Summary
This filing for The Charles Schwab Corporation (SCHW) for the quarter ending March 31, 2010, reveals a significant shift in profitability compared to the previous year. Net income dropped dramatically from $218 million in Q1 2009 to just $6 million in Q1 2010. This decline was primarily driven by a substantial increase in expenses, most notably a $196 million class action litigation reserve related to the Schwab YieldPlus Fund, which heavily impacted the "Expenses Excluding Interest" category. While net revenues saw a decrease of 12% year-over-year, largely due to lower asset management and administration fees (exacerbated by money market mutual fund fee waivers) and reduced trading revenue, the surge in expenses overshadowed any revenue resilience. Despite the sharp decline in net income, key client activity metrics remained strong. Net new client assets were $23.3 billion, and total client assets reached a record $1.49 trillion, reflecting continued client trust and market recovery. The company also successfully completed a $543 million common stock offering in January 2010 to support balance sheet growth. Investors should closely monitor the ongoing litigation and regulatory matters, as they are a significant factor impacting current financial performance and future profitability.
Financial Highlights
34 data points| Revenue | $978.00M |
| Interest Expense | $51.00M |
| Net Income | $6.00M |
| Shares Outstanding (Basic) | 1.18B |
| Shares Outstanding (Diluted) | 1.19B |
Key Highlights
- 1Net income plummeted by 97% year-over-year, from $218 million to $6 million, largely due to a significant increase in expenses.
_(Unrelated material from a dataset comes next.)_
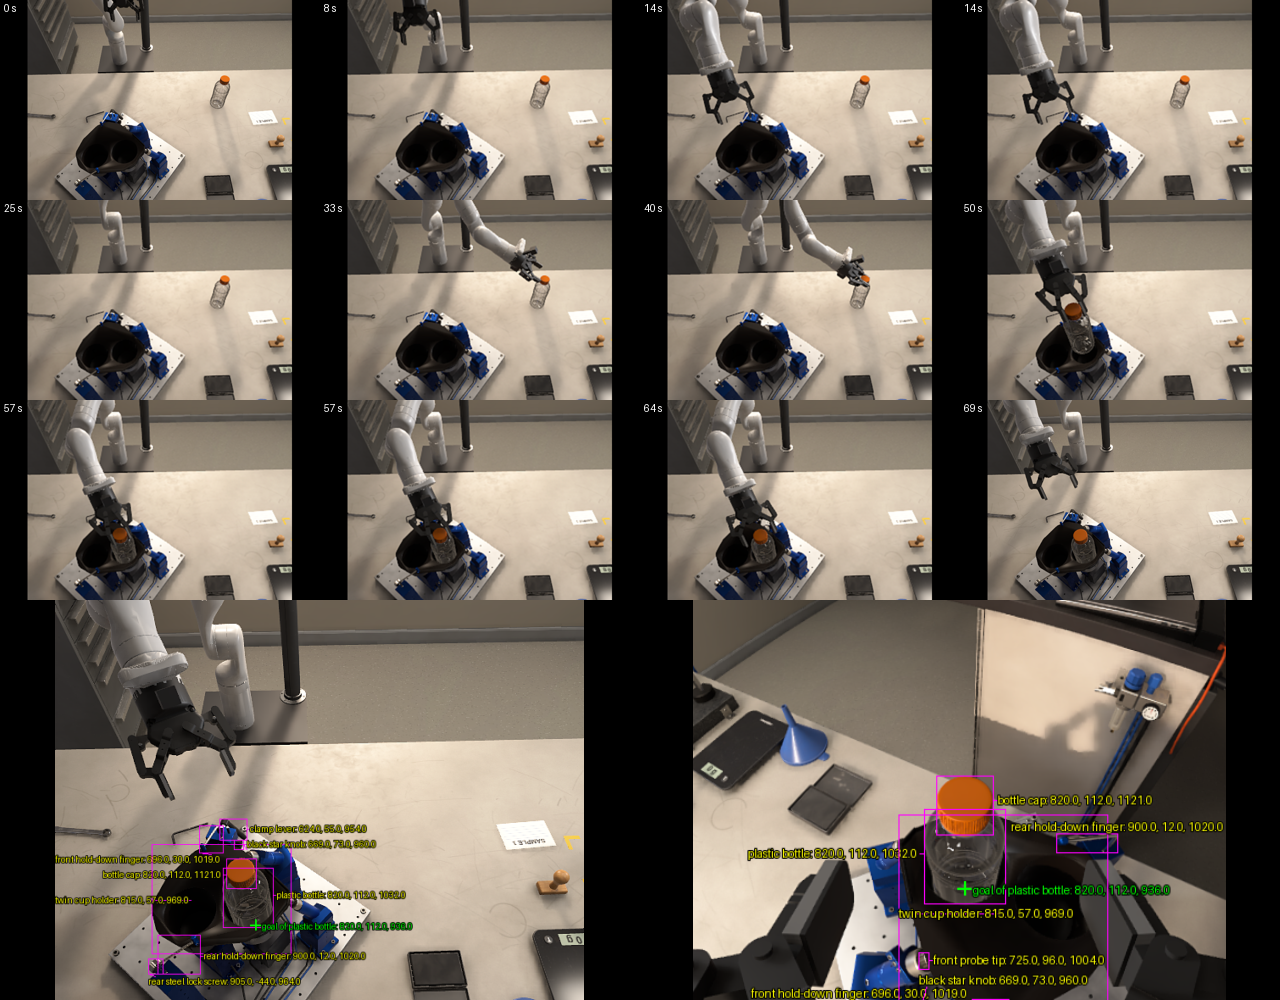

- 2Expenses excluding interest surged by 28%, driven primarily by a $196 million class action litigation reserve for the Schwab YieldPlus Fund.
- 3Total net revenues decreased by 12% to $978 million, with asset management and administration fees down 16% and trading revenue down 19%.
- 4Despite revenue and profit declines, client assets reached a record $1.49 trillion, up 36% year-over-year, and net new client assets were a strong $23.3 billion.
- 5The company completed a $543 million common stock offering in January 2010 to bolster its balance sheet.
- 6Securities available for sale and held to maturity showed unrealized losses totaling $430 million and $20 million, respectively, with a concentration in non-agency residential mortgage-backed securities.
- 7Schwab Bank maintained its 'well capitalized' status according to regulatory guidelines.